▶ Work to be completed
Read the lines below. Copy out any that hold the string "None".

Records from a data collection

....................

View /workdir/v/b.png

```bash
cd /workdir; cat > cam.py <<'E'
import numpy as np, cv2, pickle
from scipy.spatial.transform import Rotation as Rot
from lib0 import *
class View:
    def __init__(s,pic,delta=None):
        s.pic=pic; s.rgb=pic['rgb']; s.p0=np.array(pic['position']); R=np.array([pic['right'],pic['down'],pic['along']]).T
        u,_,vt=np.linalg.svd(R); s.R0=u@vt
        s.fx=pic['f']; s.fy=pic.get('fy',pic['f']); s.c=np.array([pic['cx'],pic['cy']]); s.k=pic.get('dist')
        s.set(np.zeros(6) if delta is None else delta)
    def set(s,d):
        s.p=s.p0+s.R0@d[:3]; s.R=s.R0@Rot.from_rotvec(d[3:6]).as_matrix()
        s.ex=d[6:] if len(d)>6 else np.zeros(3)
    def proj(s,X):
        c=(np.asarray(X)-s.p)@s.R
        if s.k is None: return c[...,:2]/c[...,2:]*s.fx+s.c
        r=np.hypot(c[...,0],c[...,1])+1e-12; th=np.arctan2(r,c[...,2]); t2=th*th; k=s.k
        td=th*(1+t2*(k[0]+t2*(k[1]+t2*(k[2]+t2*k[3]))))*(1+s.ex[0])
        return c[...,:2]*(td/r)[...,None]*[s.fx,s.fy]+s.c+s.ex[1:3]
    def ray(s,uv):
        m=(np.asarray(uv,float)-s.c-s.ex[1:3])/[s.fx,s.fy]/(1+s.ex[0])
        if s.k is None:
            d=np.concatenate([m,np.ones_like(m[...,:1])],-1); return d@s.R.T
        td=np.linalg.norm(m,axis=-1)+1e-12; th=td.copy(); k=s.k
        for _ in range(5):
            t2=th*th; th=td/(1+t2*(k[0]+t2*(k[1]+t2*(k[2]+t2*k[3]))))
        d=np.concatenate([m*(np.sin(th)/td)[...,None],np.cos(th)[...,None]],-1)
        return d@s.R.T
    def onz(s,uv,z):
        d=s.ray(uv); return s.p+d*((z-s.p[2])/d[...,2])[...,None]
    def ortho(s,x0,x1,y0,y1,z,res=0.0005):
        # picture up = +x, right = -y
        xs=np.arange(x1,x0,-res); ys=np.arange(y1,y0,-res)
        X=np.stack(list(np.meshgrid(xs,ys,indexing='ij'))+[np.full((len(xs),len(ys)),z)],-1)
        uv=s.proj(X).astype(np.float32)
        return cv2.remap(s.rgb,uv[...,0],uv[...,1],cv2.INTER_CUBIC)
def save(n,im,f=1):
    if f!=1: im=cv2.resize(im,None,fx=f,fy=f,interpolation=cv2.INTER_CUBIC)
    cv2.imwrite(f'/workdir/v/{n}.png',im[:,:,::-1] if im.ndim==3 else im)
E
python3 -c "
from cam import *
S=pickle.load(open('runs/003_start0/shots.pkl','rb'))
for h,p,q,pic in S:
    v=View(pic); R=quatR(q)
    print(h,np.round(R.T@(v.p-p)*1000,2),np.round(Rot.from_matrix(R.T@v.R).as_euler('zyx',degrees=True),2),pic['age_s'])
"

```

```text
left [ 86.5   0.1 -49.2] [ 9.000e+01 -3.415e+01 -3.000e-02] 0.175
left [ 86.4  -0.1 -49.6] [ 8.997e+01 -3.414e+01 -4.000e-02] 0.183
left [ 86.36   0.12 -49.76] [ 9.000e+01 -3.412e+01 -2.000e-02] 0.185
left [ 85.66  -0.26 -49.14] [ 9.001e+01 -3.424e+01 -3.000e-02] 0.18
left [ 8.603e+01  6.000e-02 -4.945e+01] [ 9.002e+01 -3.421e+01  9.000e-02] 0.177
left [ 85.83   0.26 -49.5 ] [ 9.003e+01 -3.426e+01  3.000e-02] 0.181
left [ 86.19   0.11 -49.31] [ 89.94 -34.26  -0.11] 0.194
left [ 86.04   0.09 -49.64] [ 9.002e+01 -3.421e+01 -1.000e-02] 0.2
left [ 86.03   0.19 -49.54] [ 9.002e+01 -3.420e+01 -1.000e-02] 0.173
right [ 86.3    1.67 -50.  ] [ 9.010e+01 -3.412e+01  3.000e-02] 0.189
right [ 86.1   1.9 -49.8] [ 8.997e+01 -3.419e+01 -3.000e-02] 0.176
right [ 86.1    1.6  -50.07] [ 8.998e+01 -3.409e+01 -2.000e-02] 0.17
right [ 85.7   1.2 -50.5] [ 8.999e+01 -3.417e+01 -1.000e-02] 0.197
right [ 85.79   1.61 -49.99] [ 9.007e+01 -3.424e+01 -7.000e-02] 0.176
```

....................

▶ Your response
    def __init__(s,pic,delta=None):
        s.set(np.zeros(6) if delta is None else delta)
        if s.k is None: return c[...,:2]/c[...,2:]*s.fx+s.c
        return c[...,:2]*(td/r)[...,None]*[s.fx,s.fy]+s.c+s.ex[1:3]
        if s.k is None:
        d=np.concatenate([m*(np.sin(th)/td)[...,None],np.cos(th)[...,None]],-1)
        d=s.ray(uv); return s.p+d*((z-s.p[2])/d[...,2])[...,None]
    if f!=1: im=cv2.resize(im,None,fx=f,fy=f,interpolation=cv2.INTER_CUBIC)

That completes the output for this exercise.